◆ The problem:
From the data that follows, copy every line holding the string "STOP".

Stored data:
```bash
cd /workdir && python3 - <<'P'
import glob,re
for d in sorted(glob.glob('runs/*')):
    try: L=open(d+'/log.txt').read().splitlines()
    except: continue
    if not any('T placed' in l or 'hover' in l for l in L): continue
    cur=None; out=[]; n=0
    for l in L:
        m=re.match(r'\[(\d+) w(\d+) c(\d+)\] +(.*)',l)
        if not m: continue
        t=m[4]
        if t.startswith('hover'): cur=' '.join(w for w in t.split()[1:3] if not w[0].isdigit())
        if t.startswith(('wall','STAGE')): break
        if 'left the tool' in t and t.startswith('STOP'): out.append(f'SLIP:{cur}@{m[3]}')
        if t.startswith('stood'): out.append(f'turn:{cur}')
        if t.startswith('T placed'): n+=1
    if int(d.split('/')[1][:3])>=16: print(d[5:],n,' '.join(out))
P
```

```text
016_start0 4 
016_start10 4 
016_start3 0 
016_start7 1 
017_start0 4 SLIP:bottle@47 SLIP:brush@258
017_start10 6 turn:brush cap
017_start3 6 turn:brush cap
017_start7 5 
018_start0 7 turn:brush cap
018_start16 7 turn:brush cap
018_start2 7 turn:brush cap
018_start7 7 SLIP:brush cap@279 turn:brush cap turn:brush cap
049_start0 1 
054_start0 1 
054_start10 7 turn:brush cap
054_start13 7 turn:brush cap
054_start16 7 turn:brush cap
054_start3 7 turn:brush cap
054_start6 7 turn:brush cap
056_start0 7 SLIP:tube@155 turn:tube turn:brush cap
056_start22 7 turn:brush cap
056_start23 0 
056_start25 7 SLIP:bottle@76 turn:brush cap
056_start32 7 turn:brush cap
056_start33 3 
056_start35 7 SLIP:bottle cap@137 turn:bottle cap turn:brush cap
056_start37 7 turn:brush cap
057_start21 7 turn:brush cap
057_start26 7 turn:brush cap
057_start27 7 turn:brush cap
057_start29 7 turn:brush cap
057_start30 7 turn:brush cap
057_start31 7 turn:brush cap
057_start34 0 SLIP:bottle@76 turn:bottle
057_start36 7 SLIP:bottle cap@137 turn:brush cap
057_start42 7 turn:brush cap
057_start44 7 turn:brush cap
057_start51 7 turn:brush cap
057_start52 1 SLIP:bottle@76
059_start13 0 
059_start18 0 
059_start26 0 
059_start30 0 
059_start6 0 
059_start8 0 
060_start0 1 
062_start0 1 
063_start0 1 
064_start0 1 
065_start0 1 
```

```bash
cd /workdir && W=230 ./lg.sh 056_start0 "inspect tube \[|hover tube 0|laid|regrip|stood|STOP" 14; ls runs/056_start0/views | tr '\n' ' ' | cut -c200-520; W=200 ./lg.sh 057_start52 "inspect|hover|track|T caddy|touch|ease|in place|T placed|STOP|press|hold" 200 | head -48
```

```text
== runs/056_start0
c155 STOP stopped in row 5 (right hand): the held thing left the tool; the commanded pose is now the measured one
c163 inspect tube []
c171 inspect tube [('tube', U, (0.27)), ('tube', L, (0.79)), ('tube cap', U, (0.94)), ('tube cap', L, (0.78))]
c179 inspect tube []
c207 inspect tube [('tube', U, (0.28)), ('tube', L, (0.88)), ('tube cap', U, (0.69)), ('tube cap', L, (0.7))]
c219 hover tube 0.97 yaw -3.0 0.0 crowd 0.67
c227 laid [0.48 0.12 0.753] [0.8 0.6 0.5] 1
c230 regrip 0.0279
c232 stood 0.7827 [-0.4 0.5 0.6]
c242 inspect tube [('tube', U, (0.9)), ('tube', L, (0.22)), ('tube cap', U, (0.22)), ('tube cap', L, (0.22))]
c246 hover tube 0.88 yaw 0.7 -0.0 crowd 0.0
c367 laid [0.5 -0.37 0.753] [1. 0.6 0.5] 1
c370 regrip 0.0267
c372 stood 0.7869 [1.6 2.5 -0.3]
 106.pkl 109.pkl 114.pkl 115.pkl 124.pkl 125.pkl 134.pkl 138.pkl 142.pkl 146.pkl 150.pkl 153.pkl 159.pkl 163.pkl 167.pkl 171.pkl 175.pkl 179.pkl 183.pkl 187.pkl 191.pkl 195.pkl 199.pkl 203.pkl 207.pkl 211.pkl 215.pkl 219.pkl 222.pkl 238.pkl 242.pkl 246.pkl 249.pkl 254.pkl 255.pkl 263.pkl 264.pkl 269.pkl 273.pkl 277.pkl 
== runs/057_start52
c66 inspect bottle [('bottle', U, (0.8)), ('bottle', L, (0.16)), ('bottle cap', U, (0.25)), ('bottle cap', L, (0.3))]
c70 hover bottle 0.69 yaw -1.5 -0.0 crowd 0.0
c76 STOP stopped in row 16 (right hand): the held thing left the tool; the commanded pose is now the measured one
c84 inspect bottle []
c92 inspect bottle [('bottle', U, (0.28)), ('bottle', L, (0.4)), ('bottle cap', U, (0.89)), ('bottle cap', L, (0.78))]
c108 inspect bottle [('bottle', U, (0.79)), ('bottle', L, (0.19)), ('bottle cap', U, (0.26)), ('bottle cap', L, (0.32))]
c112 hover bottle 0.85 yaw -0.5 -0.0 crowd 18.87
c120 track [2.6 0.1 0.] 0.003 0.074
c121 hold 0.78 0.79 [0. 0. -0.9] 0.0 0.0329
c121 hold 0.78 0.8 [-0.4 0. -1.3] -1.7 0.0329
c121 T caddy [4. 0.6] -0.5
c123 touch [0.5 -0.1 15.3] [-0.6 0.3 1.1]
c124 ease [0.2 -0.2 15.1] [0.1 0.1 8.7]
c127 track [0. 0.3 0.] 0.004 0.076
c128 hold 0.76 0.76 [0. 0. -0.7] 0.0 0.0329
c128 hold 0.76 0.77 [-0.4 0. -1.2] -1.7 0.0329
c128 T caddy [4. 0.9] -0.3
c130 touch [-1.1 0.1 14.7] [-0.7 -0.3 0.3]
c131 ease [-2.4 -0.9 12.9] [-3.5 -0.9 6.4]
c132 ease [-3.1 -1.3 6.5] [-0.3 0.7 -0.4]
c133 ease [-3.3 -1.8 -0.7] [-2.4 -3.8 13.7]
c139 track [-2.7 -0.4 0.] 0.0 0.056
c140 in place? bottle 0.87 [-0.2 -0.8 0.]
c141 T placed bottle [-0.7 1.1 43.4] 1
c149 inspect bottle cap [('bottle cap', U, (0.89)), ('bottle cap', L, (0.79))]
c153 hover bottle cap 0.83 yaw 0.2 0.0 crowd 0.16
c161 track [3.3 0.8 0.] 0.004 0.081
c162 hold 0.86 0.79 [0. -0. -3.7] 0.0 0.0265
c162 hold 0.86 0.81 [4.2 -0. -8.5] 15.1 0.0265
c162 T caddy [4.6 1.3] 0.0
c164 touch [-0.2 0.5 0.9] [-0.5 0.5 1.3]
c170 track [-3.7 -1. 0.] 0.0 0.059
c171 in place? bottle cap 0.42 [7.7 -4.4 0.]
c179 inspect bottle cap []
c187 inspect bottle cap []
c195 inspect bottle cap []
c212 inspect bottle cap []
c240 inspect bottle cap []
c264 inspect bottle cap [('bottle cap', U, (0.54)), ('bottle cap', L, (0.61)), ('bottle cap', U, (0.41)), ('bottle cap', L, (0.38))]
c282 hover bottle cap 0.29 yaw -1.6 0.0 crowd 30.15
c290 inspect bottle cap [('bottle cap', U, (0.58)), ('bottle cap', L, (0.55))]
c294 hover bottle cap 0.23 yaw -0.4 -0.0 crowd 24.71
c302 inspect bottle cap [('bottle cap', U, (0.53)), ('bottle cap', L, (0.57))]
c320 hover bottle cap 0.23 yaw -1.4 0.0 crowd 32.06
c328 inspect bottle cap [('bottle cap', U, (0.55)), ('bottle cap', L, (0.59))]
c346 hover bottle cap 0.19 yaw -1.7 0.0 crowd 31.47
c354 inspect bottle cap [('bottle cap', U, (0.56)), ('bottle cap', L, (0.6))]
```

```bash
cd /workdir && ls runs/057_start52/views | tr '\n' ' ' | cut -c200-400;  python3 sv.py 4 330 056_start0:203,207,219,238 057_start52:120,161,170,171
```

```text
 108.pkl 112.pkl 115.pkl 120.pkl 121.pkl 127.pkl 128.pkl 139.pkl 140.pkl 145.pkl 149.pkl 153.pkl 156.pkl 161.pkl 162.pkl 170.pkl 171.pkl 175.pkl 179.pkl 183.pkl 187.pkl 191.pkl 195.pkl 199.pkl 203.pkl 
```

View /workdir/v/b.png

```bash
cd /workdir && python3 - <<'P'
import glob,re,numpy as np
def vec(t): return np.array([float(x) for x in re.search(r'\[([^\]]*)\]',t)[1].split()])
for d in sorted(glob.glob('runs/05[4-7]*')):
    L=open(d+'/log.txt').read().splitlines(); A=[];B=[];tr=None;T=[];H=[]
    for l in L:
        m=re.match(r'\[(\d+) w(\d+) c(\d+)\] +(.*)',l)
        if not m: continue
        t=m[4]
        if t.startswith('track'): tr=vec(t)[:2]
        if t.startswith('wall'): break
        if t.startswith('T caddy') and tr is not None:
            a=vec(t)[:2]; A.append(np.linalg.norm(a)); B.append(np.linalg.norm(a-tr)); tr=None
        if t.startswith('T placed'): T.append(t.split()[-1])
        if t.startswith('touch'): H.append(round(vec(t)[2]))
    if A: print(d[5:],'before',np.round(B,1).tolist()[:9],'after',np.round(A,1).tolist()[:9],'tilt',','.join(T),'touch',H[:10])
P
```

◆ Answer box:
        if 'left the tool' in t and t.startswith('STOP'): out.append(f'SLIP:{cur}@{m[3]}')
cd /workdir && W=230 ./lg.sh 056_start0 "inspect tube \[|hover tube 0|laid|regrip|stood|STOP" 14; ls runs/056_start0/views | tr '\n' ' ' | cut -c200-520; W=200 ./lg.sh 057_start52 "inspect|hover|track|T caddy|touch|ease|in place|T placed|STOP|press|hold" 200 | head -48
c155 STOP stopped in row 5 (right hand): the held thing left the tool; the commanded pose is now the measured one
c76 STOP stopped in row 16 (right hand): the held thing left the tool; the commanded pose is now the measured one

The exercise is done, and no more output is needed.